1987 Ecuador earthquakes
- UTC time: 1987-03-06 04:10:43;
- ISC event: 471340;
- USGS-ANSS: ComCat;
- Local date: March 5, 1987;
- Local time: 23:10:43 ECT;
- Magnitude: 7.1 M_{w};
- Depth: 10 km (6.2 mi);
- Epicenter: 0°04′N 77°45′W﻿ / ﻿0.07°N 77.75°W
- Total damage: $1 billion
- Max. intensity: MMI IX (Violent)
- Foreshocks: 6.4 M_{w} March 6 at 01:54
- Aftershocks: 6.0 M_{w} March 6 at 08:14
- Casualties: 1,000–5,000 dead 20,000–150,000 displaced

= 1987 Ecuador earthquakes =

Natural disaster in Ecuador

The 1987 Ecuador earthquakes occurred over a six-hour period on March 6, 1987. The sequence of shocks measured 6.7, 7.1, and 6.0 on the moment magnitude scale.
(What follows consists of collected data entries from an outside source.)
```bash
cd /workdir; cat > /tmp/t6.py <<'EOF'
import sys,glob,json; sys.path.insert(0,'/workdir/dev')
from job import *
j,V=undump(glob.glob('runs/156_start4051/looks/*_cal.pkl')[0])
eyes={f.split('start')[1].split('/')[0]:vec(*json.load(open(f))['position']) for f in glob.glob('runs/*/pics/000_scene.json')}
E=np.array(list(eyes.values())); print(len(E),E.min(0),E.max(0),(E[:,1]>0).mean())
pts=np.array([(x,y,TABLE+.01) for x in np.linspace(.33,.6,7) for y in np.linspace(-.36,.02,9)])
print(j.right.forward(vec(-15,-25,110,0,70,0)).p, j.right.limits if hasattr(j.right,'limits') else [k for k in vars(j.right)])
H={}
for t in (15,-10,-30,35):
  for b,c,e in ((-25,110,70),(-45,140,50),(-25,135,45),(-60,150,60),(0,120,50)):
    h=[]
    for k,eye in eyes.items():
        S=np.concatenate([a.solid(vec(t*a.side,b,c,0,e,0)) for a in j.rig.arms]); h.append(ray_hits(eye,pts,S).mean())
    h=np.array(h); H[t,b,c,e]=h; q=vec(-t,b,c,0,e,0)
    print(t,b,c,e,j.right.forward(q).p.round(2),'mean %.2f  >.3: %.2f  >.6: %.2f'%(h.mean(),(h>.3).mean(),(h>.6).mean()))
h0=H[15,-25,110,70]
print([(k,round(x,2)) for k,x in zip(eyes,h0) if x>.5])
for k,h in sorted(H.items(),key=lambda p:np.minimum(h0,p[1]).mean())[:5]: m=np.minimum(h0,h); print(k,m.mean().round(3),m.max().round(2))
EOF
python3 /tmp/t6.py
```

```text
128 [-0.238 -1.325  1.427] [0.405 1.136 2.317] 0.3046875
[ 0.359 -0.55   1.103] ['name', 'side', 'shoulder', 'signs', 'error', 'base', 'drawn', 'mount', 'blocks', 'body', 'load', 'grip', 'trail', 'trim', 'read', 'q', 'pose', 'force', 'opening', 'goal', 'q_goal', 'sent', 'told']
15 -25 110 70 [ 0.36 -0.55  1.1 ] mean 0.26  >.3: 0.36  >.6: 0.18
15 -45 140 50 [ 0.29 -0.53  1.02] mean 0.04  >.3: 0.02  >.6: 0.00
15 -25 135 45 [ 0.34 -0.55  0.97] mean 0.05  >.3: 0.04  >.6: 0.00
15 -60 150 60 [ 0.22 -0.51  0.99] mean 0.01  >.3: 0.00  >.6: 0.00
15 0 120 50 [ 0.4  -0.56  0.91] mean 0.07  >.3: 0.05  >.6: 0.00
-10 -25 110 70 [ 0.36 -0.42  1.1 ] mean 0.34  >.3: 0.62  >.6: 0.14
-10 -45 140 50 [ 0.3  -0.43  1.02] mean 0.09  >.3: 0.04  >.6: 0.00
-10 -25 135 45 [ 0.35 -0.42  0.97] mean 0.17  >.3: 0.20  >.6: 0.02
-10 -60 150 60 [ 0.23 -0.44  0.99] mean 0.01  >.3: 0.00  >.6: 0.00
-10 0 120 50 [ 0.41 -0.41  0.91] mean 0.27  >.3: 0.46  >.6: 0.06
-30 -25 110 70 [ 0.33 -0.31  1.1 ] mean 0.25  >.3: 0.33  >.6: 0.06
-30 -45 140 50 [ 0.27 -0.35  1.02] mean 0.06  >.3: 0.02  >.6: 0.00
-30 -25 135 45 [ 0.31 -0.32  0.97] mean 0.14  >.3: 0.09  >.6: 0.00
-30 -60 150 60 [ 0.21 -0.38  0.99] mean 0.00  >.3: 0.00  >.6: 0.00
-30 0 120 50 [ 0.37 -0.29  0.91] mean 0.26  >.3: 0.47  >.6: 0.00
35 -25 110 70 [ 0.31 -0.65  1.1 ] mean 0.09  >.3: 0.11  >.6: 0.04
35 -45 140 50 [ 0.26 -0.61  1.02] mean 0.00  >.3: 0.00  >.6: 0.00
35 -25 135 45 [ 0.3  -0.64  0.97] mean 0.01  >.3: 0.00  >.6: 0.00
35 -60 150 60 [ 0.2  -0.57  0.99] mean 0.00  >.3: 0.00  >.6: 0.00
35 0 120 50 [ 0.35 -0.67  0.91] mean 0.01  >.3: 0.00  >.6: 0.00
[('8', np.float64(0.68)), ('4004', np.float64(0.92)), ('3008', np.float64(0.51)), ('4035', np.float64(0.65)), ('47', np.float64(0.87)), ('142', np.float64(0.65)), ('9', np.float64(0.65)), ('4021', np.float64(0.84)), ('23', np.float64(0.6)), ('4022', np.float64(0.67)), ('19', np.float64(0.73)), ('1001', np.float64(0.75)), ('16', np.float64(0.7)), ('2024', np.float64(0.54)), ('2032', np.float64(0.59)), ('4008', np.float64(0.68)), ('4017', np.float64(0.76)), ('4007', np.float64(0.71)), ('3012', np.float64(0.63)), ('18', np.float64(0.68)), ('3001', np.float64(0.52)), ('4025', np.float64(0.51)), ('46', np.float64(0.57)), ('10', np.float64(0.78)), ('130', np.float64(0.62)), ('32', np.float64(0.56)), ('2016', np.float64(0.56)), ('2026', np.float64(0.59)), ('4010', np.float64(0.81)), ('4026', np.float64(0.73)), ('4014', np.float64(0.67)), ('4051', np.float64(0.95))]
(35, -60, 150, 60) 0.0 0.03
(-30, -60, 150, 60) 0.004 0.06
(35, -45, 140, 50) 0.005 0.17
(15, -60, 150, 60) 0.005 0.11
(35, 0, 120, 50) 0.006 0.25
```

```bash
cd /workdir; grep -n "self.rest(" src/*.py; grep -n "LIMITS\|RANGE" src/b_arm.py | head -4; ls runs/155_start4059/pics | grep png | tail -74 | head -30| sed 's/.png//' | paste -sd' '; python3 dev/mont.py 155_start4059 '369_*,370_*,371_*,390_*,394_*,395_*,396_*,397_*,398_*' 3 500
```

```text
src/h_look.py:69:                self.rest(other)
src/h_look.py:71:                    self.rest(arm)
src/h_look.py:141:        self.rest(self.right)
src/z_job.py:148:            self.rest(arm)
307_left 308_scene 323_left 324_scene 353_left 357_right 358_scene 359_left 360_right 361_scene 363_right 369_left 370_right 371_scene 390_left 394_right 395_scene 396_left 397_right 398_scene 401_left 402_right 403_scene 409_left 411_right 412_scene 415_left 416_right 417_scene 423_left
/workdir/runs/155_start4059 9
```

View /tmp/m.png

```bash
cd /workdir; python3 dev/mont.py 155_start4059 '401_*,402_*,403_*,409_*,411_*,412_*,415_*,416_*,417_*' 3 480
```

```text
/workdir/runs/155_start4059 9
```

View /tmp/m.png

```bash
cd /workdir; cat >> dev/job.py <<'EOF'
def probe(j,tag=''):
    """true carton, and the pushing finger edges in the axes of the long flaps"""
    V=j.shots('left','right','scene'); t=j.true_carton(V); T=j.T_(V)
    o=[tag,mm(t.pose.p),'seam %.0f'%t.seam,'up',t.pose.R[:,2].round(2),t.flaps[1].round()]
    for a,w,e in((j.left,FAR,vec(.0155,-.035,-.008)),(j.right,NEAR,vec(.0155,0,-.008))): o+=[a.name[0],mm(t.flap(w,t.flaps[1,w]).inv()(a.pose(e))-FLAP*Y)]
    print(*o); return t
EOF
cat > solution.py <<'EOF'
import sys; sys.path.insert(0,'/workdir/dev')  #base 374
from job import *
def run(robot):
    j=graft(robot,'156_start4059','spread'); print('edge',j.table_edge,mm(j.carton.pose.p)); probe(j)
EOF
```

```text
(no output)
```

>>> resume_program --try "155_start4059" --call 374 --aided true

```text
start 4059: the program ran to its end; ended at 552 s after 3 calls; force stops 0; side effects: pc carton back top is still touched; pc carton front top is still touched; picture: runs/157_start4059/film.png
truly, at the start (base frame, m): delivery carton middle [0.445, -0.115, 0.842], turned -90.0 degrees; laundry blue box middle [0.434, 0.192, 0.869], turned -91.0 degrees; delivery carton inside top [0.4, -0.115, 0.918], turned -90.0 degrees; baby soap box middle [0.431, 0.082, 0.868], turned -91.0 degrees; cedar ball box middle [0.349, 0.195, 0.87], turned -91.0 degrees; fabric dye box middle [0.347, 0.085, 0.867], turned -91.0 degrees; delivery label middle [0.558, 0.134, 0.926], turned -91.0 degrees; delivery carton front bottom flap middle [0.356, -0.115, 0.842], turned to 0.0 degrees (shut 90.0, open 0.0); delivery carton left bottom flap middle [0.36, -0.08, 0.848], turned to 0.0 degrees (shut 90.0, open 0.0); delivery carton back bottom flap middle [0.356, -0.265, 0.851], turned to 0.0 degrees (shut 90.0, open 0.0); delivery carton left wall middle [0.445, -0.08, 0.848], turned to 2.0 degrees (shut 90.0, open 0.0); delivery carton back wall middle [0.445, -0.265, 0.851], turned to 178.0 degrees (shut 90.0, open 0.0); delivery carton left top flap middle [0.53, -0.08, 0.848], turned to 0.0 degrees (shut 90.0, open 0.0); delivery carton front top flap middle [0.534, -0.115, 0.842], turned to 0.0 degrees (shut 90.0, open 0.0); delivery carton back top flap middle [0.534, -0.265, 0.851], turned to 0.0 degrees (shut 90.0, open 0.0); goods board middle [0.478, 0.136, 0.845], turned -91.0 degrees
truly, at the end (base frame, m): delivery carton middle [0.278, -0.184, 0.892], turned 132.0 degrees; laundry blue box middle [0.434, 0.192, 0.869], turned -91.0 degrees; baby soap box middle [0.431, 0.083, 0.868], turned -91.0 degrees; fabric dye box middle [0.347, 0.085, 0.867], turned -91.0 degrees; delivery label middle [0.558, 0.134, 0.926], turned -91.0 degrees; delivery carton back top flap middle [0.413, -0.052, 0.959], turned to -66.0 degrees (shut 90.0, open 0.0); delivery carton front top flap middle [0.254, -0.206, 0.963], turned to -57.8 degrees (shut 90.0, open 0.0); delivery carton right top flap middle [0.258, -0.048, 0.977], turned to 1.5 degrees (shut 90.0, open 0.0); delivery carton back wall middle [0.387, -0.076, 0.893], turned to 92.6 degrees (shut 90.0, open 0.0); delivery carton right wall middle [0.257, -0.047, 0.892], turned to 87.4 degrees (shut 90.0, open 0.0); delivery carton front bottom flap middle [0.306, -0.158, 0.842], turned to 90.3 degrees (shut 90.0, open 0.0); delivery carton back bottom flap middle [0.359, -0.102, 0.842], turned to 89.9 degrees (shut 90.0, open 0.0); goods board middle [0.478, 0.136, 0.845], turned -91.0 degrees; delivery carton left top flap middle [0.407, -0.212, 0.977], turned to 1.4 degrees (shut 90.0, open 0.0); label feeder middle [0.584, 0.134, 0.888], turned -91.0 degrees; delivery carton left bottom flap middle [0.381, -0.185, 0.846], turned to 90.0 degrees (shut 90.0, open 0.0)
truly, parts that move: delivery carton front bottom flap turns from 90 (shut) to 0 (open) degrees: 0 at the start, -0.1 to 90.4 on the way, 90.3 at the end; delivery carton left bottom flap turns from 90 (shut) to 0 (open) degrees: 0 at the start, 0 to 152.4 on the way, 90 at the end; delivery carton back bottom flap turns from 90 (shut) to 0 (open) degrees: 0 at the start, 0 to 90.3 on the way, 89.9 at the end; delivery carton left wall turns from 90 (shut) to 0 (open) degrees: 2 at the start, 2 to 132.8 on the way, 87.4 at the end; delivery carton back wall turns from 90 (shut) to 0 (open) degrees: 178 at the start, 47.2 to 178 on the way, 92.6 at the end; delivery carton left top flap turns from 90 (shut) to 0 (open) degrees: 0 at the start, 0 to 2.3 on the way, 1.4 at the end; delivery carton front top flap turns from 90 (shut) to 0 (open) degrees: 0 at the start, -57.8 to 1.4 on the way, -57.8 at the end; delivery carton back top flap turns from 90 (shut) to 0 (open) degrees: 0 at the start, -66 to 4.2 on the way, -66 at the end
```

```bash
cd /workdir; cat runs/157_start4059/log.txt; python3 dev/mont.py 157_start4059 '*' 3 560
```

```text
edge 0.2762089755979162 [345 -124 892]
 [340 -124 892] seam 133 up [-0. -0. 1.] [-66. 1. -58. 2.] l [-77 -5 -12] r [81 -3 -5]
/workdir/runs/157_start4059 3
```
The main shock had a maximum Mercalli intensity of IX (Violent). The earthquakes were centered in Napo Province in northeast Ecuador; the epicenters were on the eastern slopes of the Andes, about 75 km ENE of Quito and 25 km north of Reventador Volcano. The earthquakes caused about 1,000 deaths. Four thousand people were missing and damage was estimated at US$1 billion.